Le mappe ottenute sono acquisite da un densitometro: ad ogni pixel è associato un valore di assorbanza che è proporzionale alla concentrazione della proteina presente nel pixel. La riproducibilità di tali mappe rappresenta un punto chiave per il loro utilizzo in indagini di tipo comparativo. Le variazioni analitiche dovute al trattamento del campione,

ai procedimenti di colorazione o acquisizione dell’immagine o variazioni biologiche dovute all’ambiente in cui il campione è stato prodotto, processato e conservato; vengono annullate dai replicati analitici (variabilità sperimentale) e replicati biologici (varietà biologica) (Figura16).

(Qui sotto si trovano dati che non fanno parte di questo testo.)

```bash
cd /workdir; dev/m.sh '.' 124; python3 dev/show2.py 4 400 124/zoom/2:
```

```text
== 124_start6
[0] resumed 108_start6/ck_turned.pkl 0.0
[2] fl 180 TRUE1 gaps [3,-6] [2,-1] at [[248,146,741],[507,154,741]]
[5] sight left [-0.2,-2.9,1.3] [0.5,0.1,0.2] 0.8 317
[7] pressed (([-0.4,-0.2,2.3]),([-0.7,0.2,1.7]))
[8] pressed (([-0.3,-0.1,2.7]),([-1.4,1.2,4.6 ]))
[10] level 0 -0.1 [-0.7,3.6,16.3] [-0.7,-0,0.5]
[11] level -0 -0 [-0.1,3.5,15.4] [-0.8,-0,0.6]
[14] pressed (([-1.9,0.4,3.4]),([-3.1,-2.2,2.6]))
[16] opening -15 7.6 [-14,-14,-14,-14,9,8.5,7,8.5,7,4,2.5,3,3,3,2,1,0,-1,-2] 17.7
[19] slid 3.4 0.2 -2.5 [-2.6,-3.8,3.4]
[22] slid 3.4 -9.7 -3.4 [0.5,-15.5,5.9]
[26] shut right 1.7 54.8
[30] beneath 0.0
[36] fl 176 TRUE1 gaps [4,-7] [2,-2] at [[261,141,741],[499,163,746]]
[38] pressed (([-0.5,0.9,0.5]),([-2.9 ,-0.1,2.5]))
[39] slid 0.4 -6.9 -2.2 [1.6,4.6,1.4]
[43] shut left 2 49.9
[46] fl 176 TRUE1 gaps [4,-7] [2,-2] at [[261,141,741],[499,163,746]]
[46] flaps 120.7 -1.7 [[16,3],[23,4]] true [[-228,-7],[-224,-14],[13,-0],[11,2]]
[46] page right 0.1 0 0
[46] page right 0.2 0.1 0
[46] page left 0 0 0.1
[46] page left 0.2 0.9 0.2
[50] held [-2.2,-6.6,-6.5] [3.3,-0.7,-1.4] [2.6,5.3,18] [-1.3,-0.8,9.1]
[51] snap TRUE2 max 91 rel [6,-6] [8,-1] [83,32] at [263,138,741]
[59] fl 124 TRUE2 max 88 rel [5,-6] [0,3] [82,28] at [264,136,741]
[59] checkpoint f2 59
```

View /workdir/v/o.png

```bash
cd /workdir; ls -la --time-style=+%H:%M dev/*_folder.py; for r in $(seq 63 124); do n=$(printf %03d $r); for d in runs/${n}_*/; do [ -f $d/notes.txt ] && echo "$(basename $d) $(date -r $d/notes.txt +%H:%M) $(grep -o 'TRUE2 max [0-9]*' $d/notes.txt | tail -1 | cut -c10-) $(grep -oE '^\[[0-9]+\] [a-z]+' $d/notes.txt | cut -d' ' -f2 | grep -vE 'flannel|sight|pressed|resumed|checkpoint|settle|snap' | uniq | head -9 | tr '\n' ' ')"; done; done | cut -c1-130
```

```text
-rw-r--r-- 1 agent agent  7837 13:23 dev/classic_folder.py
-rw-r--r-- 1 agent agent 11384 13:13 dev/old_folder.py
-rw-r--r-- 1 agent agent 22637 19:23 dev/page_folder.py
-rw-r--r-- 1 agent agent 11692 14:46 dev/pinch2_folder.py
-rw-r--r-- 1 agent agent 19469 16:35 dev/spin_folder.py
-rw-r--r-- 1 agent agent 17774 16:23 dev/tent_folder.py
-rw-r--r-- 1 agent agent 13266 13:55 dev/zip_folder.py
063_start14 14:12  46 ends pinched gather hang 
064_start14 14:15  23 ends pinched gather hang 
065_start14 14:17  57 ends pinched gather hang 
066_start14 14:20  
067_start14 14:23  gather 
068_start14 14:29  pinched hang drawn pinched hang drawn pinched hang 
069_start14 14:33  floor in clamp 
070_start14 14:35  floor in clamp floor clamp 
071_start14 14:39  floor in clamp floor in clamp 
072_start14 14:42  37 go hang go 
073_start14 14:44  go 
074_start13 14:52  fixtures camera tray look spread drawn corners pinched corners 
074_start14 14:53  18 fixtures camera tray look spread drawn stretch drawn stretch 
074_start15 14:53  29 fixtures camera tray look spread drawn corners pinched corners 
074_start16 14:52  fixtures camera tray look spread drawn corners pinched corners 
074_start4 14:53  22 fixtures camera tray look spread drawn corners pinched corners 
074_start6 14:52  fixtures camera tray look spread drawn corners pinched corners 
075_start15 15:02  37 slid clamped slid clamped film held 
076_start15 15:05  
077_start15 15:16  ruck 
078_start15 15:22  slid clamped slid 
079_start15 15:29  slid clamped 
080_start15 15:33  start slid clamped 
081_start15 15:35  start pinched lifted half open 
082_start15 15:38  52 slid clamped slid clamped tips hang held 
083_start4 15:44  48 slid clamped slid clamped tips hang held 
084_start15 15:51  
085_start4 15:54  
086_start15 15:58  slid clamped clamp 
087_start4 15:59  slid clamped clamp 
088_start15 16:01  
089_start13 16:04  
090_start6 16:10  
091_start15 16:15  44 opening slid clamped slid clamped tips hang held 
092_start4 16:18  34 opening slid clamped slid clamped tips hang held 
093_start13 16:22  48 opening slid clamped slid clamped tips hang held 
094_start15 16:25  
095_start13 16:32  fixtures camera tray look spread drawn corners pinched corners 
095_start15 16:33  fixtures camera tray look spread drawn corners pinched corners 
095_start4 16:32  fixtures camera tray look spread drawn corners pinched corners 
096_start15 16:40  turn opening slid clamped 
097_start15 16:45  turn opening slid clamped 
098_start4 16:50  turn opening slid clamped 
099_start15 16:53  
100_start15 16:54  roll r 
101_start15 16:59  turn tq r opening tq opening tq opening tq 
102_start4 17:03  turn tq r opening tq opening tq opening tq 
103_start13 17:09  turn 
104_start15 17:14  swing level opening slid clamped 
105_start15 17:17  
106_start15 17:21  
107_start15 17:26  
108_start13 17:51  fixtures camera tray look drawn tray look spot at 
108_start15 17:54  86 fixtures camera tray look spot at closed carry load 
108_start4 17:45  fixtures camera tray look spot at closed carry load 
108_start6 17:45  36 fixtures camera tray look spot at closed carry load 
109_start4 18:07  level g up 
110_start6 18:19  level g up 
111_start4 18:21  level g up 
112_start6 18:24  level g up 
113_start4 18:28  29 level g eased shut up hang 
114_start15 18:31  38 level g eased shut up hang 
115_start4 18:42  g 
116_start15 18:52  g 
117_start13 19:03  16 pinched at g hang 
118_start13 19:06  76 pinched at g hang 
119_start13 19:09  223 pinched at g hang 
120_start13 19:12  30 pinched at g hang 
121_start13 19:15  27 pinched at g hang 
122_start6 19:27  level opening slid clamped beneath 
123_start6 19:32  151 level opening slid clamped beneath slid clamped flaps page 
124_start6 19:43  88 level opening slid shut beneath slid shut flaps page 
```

In questo modo le mappe possono essere comparate per rilevare differenze statisticamente significative nell’espressione proteica.

Fig. 16: Disegno sperimentale per studi differenziali

La tecnica 2D DIGE (DifferentialIn Gel Electrophoresis) conferisce, teoricamente, a gli studi di proteomica comparativa una maggiore accuratezza. Essa utilizza la formazione di legami covalenti tra gli ε-ammino gruppi della lisina con differenti coloranti fluorescenti (Cy2, Cy3, Cy5).

Ciò perché è possibile utilizzare un solo gel per la separazione proteica e la quantificazione delle differenze tra i campioni. Il grande vantaggio di questa tecnica è che viene ridotta la variazione degli spot da gel a gel (Figura 17).

Fig. 17: Disegno sperimentale negli studi differenziali che utilizzano la tecnologia DIGE. a: determinazione simultanea all’interno dello stesso gel; b: confronto tra gel diversi.

Nell’era della post-genomica, la proteomica si posiziona la centro delle ricerca della genomica funzionale, per lo studio della funzione dei geni nell’intero genoma. Inoltre nei sistemi vegetali la proteomica differenziale è ampiamente applicata. Essa ha dato il suo contributo anche alla comprensione degli effetti della fertilizzazione azotata sulla cariosside di frumento (Altenbach et al., 2011; Tètard-Jones et al., 2013; Hurkman et al., 2013).